Sign of concern

From left: Warburton Chamber of Commerce representatives and Station Road business owners Norman Orr, Glenn McLaren, Chris Thomas, Bill Gibbs and Jeffery Gill are concerned about the safety of Rail Trail users entering the town via Station Road.From left: Warburton Chamber of Commerce representatives and Station Road business owners Norman Orr, Glenn McLaren, Chris Thomas, Bill Gibbs and Jeffery Gill are concerned about the safety of Rail Trail users entering the town via Station Road.

By Dion Teasdale
WARBURTON Chamber of Commerce has raised concerns over plans by the Warburton to Lilydale Rail Trail Committee to install a new sign in the town.
Representatives from the chamber believe a new visitor information sign, to be erected at the intersection of the trail and Station Road, will jeopardise the safety of trail users.

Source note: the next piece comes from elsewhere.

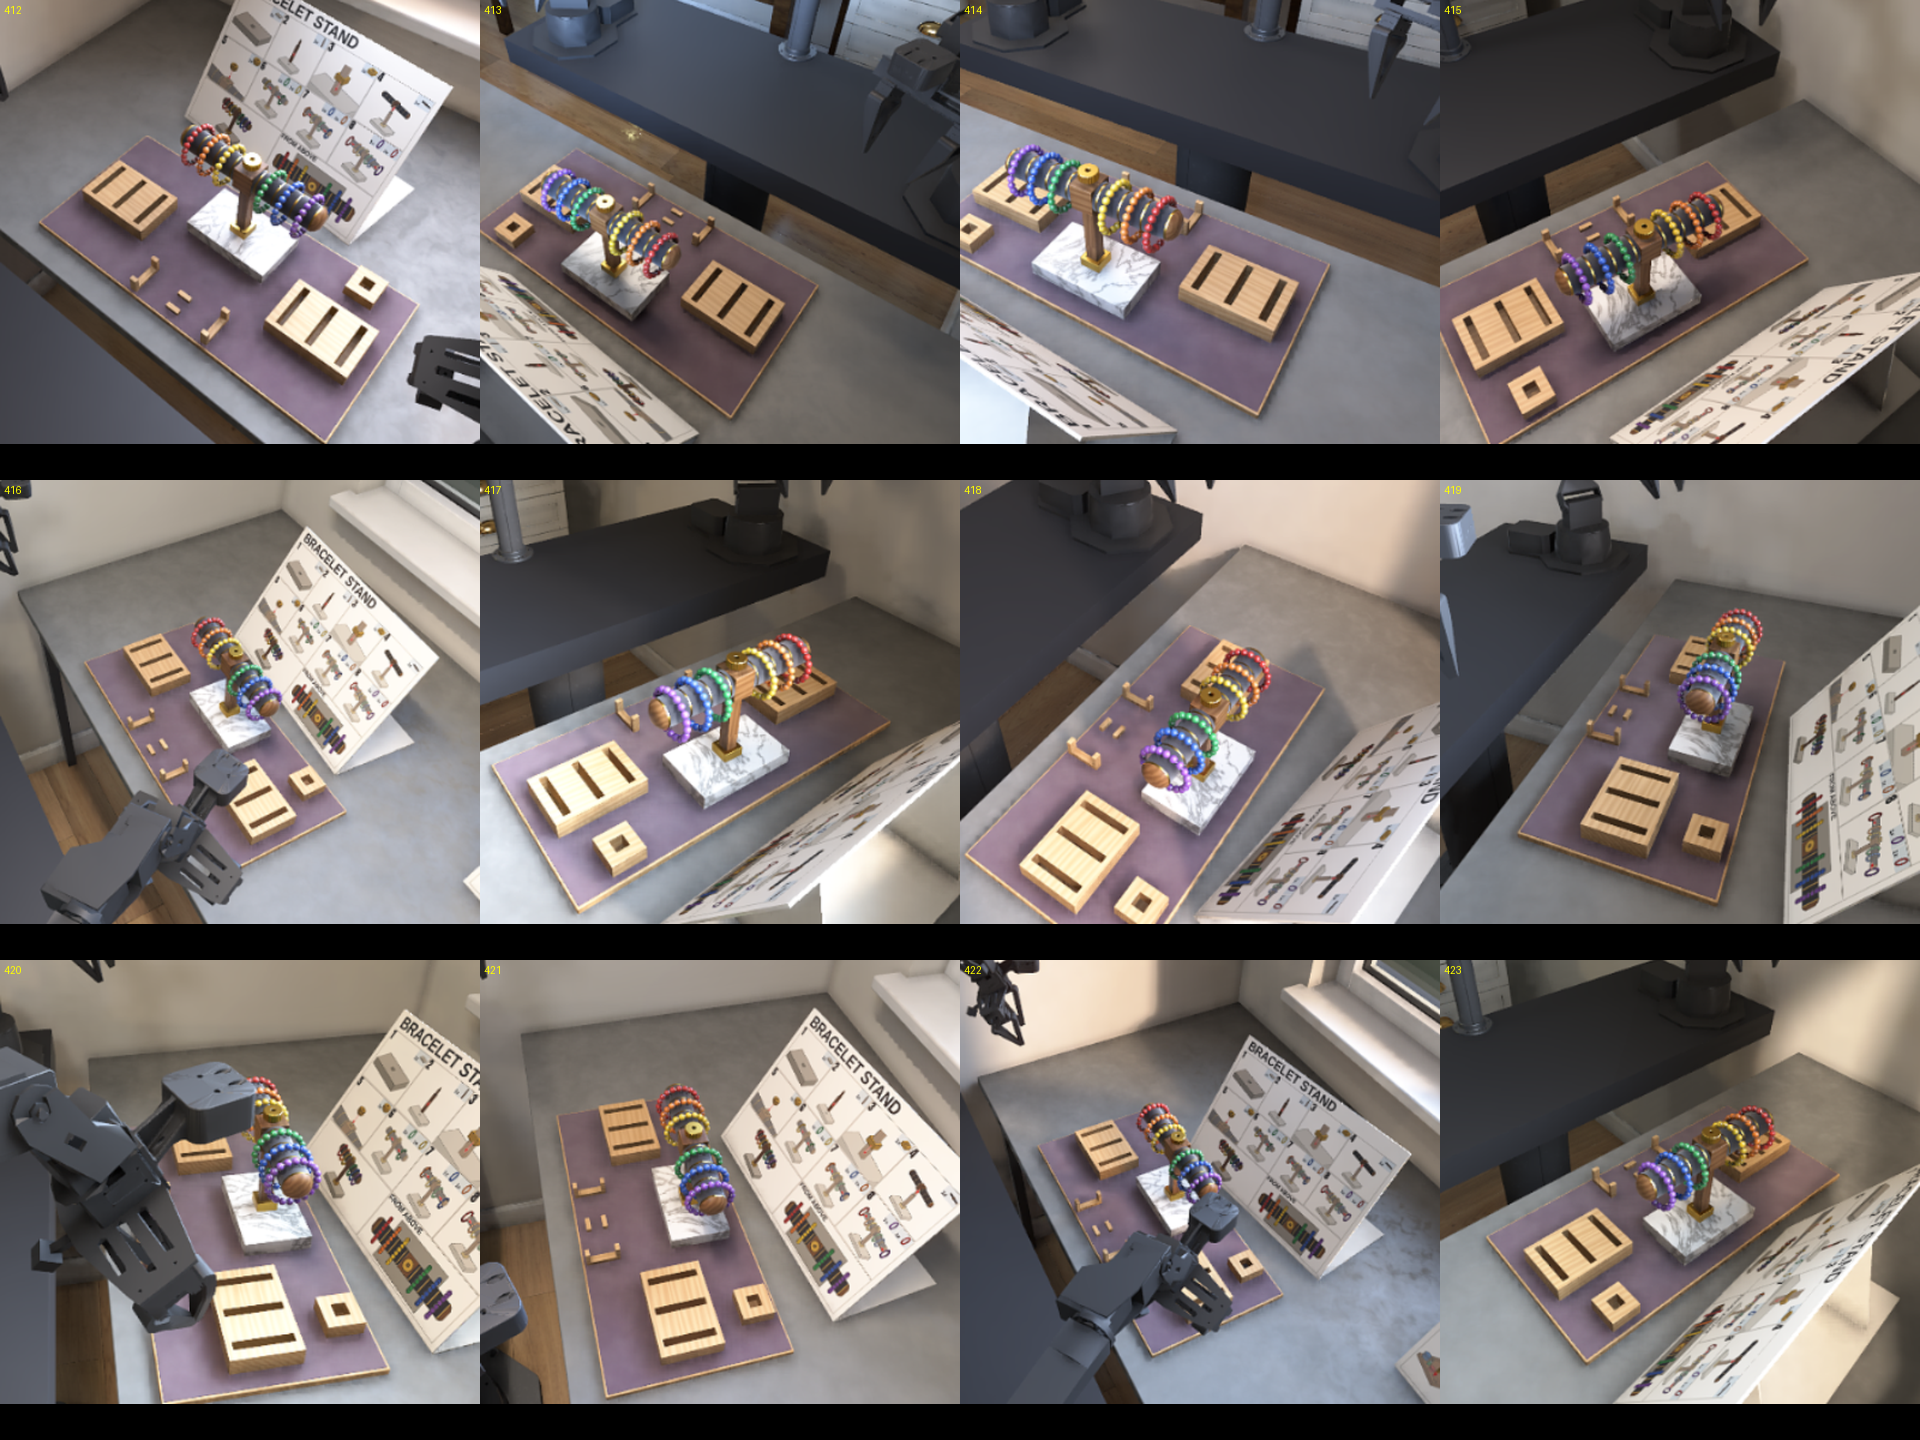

Norman Orr, the chamber’s secretary, said members feared installing the sign at the top of Station Road would encourage trail users to cross the Warburton Highway at an unsafe place.
“It would be great to have a new sign but if it’s placed at the top of Station Road it will put people’s lives at risk,” he said.
“If people get off their bikes to read the sign, they’ll think it’s the end of the trail, and then come down Station Road, putting themselves in the line of busy traffic.”
Mr Orr said he had witnessed many trail users entering the town via Station Road and that it was only a matter of time before someone was injured or killed.
He said the chamber would prefer to see the new rail trail sign erected closer to the Waterwheel building, 200 metres further along the street.
“The Waterwheel is the end of the trail in Warburton. It’s the logical place for people to finish their trip, and once there they can use the pedestrian lights to cross the highway safely,” Mr Orr said.
However, Rail Trail Committee spokeswoman Liz Tunnecliffe said the committee was yet to finalise the site of the new sign and was keen to work with the chamber to address safety issues.
“(We) also want to reduce the number of cyclists leaving the trail for the highway at Station Road,” she said. “Like the Chamber, (we) want to encourage more cyclists to proceed on to the Waterwheel and we want to maximise the benefits of the rail trail to all traders and tourist businesses in the town.”
Ms Tunnecliffe has called on the Shire of Yarra Ranges to improve access from the top of the Waterwheel building down to the pedestrian crossing on the highway.
“At the moment there is no safe access for bikes or less able people from the Waterwheel to the pedestrian crossing,” she said.
“Hopefully some of the funding recently announced by the council will go to implementing (a) landscaping plan to maximise the crossing’s benefits.”
James Martin, the shire’s manager of community relations, said cash to improve accessibility from the Waterwheel precinct to the main street had been included in the shire’s budget, and that work was expected to start in the next 12 months.